Генрих Красинский в книге «Казаки Украины» (Нью-Йорк, 1985) справедливо отмечал, что запорожцев «можно сравнить... с их современниками, знаменитыми флибустьерами XVІІ века» [6]. Не менее интересно описывал их житие знаменитый французский просветитель Вольтер: «Украина – это земля запорожцев – самого странного народа на свете. Это шайка русских, поляков и татар, исповедывающих нечто вроде христианства и занимающихся разбойничеством; они похожи на флибустьеров. Они выбирают себе начальника, часто свергают и даже убивают его; они не терпят возле себя женщин, но крадут детей верст на сто кругом и воспитывают их в своих обычаях. Летом они всегда в походе, а зимой спят в обширных сараях, в которых помещается четыреста–пятьсот человек. Они ничего не боятся, живут свободными, идут на смерть из-за самой мелкой выгоды» [7]. Действительно, образ жизни, нравы, обычаи и тактика морских операций запорожских казаков и корсаров Вест-Индии имеют много общего. Свои разбойничьи рейды на Черное море запорожцы осуществляли на так называемых «чайках» — парусно-гребных судах, которые строились на Сечи. Это романтическое название происходит от итальянского «saіcca» или болгарского «шайка» — пиратский корабль.

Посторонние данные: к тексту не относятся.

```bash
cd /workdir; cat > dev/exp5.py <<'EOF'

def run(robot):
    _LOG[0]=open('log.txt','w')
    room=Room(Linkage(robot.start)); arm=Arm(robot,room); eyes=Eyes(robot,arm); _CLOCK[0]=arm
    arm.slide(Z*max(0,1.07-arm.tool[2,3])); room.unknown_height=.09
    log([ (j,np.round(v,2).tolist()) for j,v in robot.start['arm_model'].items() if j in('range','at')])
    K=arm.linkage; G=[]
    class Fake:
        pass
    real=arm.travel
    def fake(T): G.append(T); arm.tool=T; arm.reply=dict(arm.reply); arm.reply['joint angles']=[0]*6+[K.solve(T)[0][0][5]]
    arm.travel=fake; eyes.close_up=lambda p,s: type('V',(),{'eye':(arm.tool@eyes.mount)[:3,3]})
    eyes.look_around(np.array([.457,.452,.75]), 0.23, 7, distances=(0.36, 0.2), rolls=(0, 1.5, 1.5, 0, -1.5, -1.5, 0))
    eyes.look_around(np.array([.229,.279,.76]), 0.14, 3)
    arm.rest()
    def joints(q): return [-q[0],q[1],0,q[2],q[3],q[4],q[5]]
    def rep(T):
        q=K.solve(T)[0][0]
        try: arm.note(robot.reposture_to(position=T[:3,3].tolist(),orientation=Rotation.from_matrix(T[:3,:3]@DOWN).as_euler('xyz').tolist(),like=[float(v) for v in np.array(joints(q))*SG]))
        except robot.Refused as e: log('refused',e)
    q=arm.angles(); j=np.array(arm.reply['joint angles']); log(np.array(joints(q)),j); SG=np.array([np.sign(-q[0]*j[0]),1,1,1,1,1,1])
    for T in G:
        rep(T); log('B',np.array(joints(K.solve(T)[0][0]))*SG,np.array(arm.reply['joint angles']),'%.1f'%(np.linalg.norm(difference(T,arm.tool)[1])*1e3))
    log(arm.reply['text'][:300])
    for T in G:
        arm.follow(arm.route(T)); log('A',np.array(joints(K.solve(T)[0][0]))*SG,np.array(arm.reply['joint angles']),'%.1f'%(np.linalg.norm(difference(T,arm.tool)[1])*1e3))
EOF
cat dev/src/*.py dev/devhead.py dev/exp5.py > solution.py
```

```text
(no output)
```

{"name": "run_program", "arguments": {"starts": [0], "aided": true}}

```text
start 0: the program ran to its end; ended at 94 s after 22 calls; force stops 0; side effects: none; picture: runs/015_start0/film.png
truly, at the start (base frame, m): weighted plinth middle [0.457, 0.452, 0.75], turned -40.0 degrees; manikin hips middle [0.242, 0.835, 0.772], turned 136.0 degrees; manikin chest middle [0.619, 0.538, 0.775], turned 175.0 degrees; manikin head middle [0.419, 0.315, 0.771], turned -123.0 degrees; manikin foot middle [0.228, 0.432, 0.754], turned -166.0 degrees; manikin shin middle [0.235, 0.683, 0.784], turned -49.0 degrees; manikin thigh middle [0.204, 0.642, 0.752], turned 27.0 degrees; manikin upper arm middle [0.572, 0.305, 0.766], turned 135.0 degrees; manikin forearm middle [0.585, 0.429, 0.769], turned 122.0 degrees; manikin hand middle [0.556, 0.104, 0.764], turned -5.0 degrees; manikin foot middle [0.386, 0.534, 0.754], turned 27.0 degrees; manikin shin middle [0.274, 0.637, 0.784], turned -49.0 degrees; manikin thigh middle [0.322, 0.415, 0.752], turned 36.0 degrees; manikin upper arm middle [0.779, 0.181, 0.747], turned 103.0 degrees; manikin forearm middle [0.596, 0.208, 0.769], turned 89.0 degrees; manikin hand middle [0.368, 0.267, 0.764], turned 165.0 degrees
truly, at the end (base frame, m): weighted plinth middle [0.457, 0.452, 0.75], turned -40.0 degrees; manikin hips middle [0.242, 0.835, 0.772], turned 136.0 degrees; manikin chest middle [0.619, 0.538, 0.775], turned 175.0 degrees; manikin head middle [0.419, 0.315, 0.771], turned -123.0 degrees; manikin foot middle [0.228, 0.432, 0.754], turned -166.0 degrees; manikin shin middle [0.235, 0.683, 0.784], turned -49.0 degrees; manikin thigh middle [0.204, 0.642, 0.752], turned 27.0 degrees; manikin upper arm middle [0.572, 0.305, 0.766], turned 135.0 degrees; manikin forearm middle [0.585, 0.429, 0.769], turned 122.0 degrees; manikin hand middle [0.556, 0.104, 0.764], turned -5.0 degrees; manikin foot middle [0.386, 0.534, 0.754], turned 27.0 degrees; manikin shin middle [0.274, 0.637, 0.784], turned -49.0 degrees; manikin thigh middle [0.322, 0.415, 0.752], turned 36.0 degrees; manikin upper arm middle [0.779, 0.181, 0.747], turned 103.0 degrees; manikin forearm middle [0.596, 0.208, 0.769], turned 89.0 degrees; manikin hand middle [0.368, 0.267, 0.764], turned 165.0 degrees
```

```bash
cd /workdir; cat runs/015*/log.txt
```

Пытаясь как-то организовать эту стихию Польские короли начали в 70-х гг XVI века учреждать «реестры» (проще говоря, ведомости на выдачу жалования), превращая «вольных пиратов» в подобие наемных каперов. Естественно, что все первые казацкие военачальники - «гетманы» были поляками. Достаточно просто перечислить имена: Ян Оришовский, Войтех Чановицкий, Самуил Зборовский, Кирик Ружинский, Криштоф Косинский, Криштоф Нечковский, Николай Зацвилиховский, Арковский, Кремпский, Пырский и т. п. Английский историк Э.Карр, автор фундаментальной 14-томной «Истории Советской России», считал поляком и самого Богдана Хмельницкого [8]. Знаменитый сподвижник «батька Хмеля» полковник Морозенко, прославленный в народной думе, на самом деле был польский шляхтич по имени Станислав Мрозовецкий. Другой соратник – киевский полковник Михаил (он же Станислав) Кричевский, погибший в 1649 в бою с литовцами. Многие историки, например Н.И.Костомаров, писали о польском происхождении Мазепы, чье полное имя звучит так: Ян Стефанович Мазепа-Колединский.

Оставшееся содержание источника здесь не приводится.